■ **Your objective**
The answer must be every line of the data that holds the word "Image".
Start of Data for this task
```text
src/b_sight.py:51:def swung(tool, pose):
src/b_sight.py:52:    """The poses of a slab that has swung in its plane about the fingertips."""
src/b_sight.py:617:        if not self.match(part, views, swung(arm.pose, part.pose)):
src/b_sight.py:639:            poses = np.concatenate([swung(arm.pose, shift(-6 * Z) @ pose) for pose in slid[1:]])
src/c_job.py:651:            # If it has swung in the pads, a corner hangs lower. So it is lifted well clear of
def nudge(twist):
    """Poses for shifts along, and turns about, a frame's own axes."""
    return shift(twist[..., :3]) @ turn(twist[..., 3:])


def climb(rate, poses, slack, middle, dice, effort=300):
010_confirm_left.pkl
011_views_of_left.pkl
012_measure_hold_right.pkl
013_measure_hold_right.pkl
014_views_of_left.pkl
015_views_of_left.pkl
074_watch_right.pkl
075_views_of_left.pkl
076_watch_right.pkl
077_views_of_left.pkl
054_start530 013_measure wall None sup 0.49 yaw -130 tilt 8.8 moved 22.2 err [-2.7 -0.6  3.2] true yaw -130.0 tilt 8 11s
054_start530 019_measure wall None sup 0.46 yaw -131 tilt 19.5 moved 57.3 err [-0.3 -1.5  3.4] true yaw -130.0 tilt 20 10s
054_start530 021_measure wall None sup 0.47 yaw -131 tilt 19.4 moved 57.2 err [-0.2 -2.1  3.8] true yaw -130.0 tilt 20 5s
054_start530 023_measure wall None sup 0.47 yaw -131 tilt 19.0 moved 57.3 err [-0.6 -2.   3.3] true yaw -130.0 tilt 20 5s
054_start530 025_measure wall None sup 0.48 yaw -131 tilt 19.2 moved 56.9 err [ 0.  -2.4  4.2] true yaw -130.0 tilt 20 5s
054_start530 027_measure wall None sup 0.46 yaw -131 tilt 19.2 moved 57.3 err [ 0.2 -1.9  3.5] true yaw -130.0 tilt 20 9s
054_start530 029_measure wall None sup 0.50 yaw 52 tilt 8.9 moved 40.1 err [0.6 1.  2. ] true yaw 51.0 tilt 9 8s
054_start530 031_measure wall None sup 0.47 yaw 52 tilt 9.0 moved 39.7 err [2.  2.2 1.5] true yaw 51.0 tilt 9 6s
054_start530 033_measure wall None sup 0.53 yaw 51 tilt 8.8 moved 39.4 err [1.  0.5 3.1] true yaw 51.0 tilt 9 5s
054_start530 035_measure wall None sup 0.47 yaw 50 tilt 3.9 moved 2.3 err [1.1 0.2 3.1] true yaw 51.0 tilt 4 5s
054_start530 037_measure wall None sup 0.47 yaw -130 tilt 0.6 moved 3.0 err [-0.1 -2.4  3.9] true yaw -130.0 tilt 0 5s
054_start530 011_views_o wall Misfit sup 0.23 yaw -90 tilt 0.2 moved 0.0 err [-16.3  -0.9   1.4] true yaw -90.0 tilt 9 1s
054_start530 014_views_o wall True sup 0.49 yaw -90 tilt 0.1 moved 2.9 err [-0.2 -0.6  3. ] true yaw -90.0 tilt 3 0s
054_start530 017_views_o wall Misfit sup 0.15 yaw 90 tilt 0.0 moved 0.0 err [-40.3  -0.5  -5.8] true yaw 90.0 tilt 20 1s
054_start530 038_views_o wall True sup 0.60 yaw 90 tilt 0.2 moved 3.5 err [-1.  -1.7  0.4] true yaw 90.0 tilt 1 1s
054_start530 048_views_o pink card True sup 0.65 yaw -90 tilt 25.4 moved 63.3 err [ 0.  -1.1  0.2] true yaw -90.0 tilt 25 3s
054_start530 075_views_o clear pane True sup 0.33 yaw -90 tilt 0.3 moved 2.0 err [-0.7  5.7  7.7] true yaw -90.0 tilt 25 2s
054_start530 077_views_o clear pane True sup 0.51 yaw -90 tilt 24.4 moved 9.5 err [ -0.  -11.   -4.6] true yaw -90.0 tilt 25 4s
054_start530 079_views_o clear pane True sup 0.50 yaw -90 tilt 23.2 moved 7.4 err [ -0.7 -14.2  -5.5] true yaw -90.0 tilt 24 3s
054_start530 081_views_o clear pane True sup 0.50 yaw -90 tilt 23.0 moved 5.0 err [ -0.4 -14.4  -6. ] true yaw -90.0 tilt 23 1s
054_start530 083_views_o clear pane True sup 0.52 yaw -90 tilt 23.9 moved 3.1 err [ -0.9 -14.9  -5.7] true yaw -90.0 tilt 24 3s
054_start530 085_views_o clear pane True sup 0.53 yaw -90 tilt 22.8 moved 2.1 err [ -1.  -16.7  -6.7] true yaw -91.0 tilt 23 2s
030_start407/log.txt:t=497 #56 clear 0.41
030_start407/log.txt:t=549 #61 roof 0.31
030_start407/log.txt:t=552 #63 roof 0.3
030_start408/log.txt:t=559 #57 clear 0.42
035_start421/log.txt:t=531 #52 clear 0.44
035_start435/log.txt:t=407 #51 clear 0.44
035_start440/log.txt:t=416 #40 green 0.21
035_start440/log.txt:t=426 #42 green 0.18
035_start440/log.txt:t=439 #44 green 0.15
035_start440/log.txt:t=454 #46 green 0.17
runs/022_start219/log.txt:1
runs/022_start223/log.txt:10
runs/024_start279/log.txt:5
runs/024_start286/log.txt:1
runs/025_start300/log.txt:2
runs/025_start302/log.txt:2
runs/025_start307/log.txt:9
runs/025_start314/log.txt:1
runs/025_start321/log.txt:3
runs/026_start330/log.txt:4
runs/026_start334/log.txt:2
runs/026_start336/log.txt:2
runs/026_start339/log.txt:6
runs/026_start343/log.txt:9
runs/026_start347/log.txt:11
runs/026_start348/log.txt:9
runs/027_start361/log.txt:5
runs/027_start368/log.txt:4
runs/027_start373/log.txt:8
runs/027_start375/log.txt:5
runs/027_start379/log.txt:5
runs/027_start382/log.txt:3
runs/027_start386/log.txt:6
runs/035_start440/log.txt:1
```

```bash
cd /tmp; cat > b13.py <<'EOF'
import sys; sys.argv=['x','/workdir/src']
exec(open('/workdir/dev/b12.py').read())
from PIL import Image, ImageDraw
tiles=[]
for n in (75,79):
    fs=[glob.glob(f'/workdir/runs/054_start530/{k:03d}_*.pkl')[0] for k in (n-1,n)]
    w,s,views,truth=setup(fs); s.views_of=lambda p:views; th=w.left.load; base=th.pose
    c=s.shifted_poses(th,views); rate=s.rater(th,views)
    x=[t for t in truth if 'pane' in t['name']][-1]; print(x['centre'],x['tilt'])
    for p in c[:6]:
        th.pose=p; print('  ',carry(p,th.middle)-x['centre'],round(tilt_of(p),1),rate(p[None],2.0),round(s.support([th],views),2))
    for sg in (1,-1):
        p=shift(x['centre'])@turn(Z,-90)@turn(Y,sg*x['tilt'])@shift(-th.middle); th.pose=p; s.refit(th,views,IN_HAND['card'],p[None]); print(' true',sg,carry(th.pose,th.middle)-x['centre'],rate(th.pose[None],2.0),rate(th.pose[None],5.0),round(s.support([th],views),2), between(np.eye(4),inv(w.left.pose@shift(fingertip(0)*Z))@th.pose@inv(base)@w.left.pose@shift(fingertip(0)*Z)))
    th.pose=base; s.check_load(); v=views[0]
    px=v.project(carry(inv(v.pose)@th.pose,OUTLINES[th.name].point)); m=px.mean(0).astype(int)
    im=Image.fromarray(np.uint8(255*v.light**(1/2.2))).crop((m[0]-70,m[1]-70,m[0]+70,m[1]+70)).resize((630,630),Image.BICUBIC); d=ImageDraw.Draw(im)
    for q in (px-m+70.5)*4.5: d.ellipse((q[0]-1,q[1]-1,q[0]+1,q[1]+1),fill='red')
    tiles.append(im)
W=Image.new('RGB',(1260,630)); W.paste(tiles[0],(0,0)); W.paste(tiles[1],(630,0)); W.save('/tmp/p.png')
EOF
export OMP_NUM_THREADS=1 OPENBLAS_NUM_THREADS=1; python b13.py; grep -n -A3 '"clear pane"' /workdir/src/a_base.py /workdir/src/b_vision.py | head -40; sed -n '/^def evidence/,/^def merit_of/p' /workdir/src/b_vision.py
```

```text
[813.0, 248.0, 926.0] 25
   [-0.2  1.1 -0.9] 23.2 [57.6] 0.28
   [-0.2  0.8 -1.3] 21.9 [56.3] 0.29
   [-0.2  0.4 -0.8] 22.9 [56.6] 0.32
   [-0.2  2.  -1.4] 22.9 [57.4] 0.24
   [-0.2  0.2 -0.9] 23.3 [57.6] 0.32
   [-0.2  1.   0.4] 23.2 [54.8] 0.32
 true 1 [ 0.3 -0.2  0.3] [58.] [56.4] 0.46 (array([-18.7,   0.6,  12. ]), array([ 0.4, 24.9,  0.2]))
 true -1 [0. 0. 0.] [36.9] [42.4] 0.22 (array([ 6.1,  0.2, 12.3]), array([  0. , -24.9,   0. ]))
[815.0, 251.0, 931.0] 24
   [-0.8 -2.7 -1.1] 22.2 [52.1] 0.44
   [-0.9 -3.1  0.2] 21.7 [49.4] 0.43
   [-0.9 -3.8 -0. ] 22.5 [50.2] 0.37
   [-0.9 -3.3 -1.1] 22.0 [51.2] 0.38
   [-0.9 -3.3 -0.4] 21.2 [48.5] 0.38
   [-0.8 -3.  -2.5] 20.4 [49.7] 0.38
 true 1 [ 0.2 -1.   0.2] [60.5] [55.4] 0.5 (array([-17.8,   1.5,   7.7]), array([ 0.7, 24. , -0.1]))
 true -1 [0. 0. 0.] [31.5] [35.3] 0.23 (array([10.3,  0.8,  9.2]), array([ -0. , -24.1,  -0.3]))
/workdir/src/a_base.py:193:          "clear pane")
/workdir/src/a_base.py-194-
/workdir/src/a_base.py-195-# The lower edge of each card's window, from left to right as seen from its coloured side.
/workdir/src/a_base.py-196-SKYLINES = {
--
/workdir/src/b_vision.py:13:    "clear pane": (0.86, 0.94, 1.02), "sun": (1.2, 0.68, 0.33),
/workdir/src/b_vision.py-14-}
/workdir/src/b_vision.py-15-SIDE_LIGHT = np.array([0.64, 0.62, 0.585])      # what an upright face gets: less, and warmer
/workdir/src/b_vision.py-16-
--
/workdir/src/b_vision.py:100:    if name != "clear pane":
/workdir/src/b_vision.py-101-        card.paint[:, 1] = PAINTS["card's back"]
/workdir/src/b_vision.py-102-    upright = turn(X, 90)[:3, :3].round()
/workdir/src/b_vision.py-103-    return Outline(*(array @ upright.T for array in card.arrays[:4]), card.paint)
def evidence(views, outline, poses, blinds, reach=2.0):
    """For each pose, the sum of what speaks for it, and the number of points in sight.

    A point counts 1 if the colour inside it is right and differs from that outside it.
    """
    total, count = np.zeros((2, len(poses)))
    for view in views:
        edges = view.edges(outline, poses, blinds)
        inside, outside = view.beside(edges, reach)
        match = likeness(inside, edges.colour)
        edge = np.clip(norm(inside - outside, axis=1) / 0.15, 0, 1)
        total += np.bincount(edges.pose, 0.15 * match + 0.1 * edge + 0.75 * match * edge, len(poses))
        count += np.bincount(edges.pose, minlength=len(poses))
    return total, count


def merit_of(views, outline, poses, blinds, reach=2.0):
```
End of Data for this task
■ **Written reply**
from PIL import Image, ImageDraw
    im=Image.fromarray(np.uint8(255*v.light**(1/2.2))).crop((m[0]-70,m[1]-70,m[0]+70,m[1]+70)).resize((630,630),Image.BICUBIC); d=ImageDraw.Draw(im)
W=Image.new('RGB',(1260,630)); W.paste(tiles[0],(0,0)); W.paste(tiles[1],(630,0)); W.save('/tmp/p.png')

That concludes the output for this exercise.